Life inside was oppressive, Rajoub says, but the worst part of it came from fellow Palestinians. Fatah members, he says, wrongly accused him of passing information to Israeli intelligence.

It is a charge that is difficult to disprove, particularly inside a prison community where suspicions run deep and risks are high. Being accused of working as an informant was potentially so dangerous that Israel moved Rajoub from the general prison population into a solitary cell.

"I was in the Israeli cell alone for four years, waiting for Fatah to realize I was not an informant," Rajoub says. "But an apology never came. I thought a lot during those four years. I realized that my problem was with Fatah, not with Israel."

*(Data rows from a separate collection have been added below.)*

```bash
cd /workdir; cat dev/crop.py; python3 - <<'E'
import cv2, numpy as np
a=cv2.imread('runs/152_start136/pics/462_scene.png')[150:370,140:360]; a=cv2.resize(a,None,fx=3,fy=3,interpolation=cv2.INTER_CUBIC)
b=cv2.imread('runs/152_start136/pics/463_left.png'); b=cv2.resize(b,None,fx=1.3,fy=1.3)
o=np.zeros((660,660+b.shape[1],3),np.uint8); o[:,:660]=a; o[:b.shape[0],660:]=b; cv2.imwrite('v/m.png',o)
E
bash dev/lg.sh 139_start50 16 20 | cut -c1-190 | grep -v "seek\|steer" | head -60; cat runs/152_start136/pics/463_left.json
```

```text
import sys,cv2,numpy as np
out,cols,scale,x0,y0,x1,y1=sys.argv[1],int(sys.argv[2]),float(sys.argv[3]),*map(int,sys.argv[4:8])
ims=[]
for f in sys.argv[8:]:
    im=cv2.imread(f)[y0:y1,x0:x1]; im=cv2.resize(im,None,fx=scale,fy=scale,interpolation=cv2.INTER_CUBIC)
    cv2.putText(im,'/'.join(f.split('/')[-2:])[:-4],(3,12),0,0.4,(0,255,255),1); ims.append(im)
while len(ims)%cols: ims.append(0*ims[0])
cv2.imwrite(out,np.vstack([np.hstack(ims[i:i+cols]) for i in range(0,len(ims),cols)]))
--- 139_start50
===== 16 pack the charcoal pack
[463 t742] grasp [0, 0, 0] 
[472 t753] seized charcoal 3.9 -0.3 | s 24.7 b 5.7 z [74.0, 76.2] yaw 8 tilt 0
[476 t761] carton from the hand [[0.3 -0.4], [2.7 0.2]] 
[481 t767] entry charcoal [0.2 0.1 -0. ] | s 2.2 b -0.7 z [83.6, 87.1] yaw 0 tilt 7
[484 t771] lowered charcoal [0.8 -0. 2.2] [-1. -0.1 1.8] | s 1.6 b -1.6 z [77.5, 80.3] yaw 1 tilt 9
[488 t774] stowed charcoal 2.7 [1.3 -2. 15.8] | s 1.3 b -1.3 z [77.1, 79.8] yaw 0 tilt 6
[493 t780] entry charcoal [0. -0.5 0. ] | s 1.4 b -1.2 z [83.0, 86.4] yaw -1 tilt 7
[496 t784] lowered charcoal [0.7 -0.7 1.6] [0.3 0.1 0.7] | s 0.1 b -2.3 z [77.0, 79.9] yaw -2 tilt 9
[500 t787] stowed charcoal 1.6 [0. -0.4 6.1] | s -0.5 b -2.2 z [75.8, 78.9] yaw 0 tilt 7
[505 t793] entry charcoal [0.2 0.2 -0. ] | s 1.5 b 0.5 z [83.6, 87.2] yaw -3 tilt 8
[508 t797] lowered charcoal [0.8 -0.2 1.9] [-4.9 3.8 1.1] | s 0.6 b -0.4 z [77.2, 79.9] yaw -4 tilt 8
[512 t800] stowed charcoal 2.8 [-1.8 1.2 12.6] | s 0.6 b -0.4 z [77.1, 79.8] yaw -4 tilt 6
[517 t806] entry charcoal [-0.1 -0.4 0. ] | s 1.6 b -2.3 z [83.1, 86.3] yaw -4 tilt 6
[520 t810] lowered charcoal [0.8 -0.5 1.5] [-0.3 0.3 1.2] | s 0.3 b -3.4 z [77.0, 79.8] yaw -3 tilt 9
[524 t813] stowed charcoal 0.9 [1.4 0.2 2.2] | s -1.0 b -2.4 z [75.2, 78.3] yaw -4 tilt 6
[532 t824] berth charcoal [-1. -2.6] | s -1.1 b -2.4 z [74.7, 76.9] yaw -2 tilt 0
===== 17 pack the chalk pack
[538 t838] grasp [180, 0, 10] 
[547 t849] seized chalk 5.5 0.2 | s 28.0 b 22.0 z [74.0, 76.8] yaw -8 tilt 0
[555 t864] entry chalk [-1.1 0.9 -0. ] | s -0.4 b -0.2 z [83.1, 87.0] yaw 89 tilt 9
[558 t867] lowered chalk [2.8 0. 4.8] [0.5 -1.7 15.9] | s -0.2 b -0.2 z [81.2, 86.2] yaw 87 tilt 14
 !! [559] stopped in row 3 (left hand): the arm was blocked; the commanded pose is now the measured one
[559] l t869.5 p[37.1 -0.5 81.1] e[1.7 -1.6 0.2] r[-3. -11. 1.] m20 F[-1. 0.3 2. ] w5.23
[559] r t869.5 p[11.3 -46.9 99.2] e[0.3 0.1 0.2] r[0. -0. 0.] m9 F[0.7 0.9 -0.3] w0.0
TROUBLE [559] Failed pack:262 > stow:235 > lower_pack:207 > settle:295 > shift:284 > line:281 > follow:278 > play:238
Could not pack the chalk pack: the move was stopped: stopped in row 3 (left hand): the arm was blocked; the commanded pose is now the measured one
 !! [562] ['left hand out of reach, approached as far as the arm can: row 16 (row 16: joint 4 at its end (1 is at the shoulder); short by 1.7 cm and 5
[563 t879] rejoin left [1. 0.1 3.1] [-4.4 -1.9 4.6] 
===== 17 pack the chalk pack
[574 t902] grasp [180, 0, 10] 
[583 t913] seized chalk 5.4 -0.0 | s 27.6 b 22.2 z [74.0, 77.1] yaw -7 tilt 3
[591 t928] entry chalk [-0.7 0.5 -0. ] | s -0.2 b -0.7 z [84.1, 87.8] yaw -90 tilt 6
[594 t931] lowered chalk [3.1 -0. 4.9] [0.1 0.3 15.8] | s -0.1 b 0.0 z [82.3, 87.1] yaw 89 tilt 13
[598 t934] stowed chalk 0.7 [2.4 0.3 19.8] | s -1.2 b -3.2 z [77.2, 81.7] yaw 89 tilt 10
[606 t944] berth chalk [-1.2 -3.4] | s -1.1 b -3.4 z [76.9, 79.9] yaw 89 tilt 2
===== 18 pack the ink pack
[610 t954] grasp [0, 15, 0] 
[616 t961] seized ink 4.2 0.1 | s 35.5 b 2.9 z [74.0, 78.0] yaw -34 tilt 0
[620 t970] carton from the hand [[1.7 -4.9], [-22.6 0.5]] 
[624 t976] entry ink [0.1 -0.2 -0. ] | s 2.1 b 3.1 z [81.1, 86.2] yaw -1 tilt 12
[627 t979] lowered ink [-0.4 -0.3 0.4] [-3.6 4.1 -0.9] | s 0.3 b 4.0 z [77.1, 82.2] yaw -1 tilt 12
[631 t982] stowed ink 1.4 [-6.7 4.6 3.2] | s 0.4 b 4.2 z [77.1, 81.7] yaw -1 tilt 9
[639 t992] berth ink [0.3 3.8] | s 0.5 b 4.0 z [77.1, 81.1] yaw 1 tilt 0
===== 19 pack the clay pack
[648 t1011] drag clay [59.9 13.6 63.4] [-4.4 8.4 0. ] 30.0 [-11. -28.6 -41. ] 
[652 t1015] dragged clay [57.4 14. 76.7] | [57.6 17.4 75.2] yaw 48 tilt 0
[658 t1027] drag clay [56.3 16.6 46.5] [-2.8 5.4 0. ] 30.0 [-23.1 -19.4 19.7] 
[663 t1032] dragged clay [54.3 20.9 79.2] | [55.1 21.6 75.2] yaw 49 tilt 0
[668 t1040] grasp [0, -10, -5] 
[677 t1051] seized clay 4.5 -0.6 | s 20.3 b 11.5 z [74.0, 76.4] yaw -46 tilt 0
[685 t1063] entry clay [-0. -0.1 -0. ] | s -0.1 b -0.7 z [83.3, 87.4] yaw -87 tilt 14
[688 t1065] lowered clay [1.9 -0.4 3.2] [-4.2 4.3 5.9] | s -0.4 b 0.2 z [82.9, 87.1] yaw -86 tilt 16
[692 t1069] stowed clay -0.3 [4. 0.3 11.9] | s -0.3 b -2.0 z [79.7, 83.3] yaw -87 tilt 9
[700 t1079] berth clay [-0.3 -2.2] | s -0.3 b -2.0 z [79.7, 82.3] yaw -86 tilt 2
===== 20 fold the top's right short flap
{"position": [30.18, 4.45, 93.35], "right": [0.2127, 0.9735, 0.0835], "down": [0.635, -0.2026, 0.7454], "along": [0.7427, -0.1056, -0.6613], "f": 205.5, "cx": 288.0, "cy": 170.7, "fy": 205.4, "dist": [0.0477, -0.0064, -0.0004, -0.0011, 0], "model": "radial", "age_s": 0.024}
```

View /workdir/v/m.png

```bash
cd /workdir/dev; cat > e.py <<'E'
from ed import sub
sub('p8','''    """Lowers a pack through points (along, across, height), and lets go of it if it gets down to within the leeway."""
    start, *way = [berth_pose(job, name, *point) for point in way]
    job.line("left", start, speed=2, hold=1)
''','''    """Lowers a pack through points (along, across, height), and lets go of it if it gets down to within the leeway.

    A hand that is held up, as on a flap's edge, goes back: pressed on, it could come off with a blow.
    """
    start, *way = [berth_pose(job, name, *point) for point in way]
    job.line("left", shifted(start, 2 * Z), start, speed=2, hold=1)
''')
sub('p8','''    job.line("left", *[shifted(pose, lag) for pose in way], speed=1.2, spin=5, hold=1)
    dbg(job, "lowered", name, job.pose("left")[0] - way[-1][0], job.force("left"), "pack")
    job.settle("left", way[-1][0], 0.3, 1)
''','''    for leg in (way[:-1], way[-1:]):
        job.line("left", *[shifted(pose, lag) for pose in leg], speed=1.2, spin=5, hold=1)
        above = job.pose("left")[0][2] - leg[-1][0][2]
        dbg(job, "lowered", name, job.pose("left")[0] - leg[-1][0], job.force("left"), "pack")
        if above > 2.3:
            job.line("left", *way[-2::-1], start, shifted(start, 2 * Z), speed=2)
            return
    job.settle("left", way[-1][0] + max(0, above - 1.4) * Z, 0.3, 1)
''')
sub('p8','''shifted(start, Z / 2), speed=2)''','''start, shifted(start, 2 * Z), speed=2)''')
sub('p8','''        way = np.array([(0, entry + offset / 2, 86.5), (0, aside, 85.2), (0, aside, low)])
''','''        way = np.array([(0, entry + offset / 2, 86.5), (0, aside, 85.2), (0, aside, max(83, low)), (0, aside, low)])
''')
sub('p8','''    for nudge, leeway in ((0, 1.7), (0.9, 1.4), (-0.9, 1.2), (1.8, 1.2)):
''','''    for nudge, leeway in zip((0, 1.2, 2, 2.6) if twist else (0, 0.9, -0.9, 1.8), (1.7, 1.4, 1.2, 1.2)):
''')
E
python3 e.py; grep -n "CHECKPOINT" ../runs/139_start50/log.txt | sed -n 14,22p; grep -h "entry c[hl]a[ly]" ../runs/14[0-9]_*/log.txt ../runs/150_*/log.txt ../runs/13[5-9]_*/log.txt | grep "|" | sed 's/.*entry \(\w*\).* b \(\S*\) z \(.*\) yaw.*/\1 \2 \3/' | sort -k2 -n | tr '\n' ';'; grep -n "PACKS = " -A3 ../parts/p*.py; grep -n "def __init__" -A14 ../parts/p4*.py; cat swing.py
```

A Key Role That's Often Invisible

In the Israeli-Palestinian conflict, informants have long played a key role. Palestinians pass information to Israeli security agents for a variety of reasons, including personal gain or needing something from Israel, such as a work permit. In Rajoub's case, the motive was revenge. He wanted to hit back at Fatah, feeling it had betrayed him.

Still, it hurt.

"It was a painful decision," Rajoub says, choking up. "Whenever I remember that moment, I cry."

Rajoub stayed in prison, but in special cells full of other informants like him. Their job was to put on a show of being real prisoners, to fool other Palestinians into revealing information Israeli intelligence couldn't get.

Former Israeli intelligence officer Chaim Nativ calls it theater - and a useful part of interrogation. Nativ worked in the Arab section of Israel's Shin Bet internal security service for 30 years.